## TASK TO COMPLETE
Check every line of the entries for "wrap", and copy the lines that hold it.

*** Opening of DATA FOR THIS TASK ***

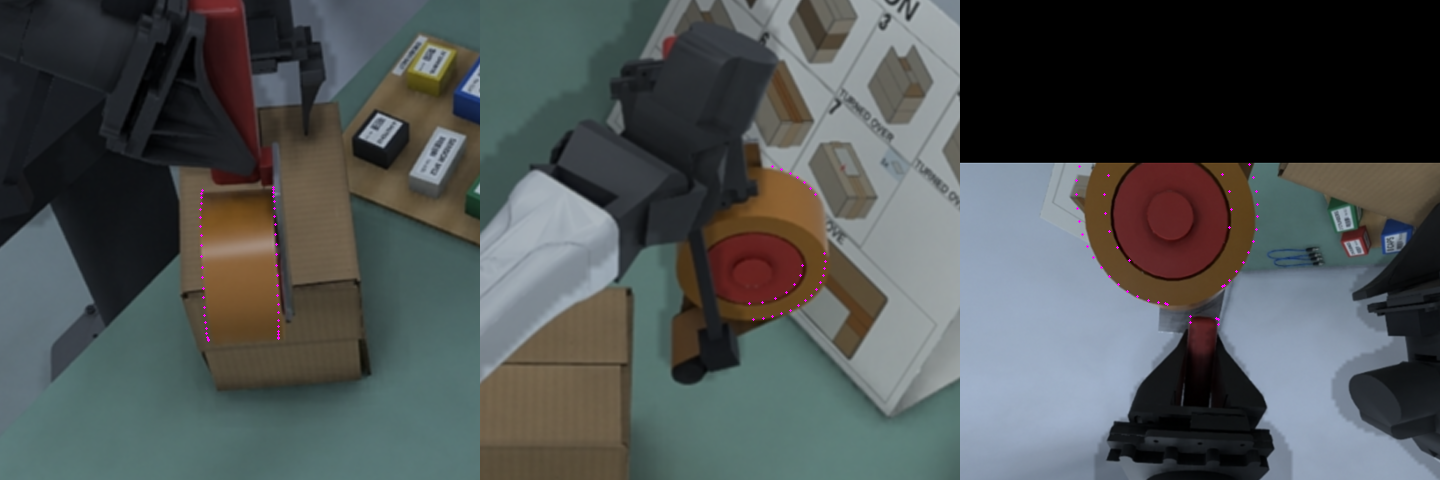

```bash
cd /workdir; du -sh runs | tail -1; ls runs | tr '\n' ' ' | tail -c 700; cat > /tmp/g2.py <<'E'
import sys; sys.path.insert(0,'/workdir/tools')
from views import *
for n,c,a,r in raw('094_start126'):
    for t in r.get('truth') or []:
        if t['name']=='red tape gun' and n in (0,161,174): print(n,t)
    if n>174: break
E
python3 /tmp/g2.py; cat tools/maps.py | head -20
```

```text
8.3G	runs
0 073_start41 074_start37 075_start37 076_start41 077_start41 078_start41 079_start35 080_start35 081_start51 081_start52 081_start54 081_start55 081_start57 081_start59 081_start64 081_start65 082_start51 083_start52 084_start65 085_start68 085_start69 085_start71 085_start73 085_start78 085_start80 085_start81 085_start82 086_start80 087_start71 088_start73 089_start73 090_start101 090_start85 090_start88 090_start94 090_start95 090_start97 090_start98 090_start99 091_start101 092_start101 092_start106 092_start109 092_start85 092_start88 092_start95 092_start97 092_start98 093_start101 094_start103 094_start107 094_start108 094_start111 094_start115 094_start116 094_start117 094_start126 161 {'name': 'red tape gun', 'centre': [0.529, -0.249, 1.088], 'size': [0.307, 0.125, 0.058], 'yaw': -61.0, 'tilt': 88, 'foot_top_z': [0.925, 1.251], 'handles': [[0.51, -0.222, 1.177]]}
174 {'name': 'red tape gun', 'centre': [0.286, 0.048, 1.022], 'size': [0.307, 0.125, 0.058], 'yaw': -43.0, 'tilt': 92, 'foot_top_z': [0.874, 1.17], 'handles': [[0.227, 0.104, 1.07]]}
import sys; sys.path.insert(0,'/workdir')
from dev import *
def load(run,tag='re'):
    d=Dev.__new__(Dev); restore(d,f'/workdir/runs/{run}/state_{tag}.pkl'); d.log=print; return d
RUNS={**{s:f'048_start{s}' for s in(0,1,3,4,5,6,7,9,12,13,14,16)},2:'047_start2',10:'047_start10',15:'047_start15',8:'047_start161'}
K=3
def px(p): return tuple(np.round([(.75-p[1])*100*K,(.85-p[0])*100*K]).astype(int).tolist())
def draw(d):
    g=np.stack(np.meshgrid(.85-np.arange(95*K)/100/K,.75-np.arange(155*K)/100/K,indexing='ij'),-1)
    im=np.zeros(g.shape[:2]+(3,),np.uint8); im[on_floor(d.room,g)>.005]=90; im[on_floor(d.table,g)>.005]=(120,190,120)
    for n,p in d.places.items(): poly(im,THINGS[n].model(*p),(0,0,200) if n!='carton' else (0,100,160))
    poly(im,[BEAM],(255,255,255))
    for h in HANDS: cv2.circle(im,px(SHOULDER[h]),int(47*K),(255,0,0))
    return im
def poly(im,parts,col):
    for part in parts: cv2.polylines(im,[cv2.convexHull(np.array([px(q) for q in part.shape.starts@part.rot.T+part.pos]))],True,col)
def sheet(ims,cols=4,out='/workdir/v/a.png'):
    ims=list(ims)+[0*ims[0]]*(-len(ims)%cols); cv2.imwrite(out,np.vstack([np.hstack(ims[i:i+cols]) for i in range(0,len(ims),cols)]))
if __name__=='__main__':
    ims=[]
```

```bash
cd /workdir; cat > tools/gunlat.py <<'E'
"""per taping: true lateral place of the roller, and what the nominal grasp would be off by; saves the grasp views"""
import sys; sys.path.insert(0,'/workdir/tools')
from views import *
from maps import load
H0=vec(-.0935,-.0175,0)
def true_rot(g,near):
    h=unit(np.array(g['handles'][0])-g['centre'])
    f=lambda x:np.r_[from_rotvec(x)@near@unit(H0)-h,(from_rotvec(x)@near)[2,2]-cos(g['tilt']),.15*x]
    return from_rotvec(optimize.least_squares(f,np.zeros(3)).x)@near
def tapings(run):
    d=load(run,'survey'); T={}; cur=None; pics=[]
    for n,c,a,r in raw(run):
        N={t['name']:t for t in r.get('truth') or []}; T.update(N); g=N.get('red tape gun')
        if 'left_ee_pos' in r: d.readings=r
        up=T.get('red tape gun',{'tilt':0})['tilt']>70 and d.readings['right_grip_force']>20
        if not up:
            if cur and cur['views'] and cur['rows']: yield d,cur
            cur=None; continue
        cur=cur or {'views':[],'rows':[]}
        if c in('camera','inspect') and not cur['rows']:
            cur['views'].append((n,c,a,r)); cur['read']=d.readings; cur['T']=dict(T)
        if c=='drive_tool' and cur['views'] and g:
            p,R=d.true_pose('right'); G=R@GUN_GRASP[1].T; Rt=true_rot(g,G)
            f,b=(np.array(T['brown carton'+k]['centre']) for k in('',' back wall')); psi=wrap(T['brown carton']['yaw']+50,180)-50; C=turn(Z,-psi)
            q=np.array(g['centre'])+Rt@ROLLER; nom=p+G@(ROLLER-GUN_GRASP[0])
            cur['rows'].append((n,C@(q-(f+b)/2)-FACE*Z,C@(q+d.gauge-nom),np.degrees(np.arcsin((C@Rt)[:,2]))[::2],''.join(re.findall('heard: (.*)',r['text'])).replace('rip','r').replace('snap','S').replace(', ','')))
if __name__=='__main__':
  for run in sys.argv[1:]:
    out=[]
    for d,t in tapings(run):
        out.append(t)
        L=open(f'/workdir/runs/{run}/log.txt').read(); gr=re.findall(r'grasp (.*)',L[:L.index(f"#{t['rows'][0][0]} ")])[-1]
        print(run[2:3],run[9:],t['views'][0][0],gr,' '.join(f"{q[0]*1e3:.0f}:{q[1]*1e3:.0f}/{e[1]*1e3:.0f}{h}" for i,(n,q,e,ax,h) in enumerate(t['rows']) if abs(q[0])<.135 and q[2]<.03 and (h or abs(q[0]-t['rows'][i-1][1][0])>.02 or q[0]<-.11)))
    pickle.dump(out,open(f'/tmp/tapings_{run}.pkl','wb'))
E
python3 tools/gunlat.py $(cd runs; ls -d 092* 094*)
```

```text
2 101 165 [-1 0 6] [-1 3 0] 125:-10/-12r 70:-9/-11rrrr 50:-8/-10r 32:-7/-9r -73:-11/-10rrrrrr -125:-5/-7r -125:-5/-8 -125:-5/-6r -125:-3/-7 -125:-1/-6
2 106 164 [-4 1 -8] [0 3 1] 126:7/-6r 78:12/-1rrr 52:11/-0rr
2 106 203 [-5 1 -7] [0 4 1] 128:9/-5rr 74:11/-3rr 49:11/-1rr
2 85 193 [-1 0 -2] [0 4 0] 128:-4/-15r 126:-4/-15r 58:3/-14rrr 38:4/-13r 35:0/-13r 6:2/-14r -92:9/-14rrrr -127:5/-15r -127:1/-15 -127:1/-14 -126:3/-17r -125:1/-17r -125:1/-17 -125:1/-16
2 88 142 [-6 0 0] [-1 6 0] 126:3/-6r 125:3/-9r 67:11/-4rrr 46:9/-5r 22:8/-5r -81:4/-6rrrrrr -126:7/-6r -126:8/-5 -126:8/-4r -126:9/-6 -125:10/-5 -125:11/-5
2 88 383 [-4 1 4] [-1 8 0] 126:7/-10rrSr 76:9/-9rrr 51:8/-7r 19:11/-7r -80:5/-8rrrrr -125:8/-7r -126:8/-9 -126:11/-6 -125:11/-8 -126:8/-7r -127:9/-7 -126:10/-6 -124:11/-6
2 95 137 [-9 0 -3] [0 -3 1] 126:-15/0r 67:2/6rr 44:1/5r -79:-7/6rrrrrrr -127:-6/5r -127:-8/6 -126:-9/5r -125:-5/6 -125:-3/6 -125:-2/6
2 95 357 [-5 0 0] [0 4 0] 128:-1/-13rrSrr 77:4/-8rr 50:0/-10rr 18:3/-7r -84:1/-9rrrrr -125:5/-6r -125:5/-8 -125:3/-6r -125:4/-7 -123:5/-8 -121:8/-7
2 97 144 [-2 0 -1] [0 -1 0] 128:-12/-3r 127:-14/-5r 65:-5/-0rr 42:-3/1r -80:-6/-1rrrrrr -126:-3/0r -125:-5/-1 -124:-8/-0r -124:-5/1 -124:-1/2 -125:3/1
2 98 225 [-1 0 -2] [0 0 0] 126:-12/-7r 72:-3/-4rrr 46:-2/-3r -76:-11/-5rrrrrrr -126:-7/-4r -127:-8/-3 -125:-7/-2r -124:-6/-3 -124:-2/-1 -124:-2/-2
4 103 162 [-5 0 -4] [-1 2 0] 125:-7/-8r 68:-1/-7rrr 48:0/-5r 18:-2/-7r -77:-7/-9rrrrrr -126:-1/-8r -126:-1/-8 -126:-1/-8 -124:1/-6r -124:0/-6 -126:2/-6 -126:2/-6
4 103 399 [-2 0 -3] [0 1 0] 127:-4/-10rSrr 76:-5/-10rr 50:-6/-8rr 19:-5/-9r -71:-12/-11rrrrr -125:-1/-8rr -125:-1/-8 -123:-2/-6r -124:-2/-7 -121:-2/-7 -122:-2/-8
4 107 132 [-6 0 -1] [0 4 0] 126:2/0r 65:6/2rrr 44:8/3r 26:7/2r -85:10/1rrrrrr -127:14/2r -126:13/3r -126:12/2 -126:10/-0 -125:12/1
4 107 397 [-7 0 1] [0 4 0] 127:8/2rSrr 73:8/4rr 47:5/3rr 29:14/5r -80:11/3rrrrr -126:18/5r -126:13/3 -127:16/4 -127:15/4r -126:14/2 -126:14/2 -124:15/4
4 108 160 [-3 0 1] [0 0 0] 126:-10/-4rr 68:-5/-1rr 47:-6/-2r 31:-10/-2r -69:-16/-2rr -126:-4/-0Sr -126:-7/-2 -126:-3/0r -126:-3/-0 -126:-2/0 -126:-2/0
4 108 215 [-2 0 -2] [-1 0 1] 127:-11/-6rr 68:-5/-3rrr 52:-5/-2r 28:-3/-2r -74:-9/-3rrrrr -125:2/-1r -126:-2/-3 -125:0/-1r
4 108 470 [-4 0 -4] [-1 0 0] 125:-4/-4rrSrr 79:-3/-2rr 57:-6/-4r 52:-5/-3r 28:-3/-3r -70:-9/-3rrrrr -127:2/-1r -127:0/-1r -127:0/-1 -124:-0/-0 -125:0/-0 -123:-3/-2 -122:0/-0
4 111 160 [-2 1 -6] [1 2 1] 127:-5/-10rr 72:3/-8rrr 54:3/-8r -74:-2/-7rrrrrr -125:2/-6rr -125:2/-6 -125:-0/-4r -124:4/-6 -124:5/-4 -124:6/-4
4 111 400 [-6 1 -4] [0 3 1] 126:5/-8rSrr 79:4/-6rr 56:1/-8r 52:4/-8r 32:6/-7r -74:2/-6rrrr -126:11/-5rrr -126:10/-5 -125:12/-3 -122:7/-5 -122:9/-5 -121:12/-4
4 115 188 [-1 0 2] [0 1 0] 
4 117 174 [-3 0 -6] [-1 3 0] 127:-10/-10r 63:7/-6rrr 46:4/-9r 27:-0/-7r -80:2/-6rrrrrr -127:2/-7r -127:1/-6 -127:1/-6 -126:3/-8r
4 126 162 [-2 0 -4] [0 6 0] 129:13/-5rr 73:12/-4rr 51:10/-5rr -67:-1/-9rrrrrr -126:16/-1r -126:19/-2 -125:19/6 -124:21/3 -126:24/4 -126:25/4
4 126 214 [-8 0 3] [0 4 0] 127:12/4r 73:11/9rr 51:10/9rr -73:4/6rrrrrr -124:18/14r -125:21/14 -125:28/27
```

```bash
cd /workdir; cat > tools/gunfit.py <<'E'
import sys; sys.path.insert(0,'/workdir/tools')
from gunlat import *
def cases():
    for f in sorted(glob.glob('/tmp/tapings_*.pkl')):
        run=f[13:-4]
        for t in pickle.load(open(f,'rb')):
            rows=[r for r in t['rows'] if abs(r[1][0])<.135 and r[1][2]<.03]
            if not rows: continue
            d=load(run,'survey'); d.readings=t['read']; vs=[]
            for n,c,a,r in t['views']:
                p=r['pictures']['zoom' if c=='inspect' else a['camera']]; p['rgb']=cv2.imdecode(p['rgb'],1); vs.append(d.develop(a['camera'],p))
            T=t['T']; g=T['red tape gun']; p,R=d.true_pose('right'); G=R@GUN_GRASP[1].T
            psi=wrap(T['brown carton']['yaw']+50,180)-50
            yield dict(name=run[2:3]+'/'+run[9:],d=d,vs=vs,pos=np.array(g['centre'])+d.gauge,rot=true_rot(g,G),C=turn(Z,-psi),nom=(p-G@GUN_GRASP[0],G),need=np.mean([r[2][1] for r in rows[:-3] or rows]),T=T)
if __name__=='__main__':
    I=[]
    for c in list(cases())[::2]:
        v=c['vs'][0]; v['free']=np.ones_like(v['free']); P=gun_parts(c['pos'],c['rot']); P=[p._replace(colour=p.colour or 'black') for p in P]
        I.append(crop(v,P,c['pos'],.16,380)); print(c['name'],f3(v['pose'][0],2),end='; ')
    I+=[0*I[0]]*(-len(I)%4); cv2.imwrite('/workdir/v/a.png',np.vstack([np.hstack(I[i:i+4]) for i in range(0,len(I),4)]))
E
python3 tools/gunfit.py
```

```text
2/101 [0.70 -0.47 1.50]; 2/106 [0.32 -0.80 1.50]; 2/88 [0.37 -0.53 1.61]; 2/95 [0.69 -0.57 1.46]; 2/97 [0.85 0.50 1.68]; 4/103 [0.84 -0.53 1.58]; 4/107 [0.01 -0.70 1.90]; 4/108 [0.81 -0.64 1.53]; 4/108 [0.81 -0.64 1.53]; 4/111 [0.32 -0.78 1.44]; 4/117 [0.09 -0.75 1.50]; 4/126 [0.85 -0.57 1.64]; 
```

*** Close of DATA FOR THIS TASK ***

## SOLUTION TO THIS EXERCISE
            f,b=(np.array(T['brown carton'+k]['centre']) for k in('',' back wall')); psi=wrap(T['brown carton']['yaw']+50,180)-50; C=turn(Z,-psi)
            psi=wrap(T['brown carton']['yaw']+50,180)-50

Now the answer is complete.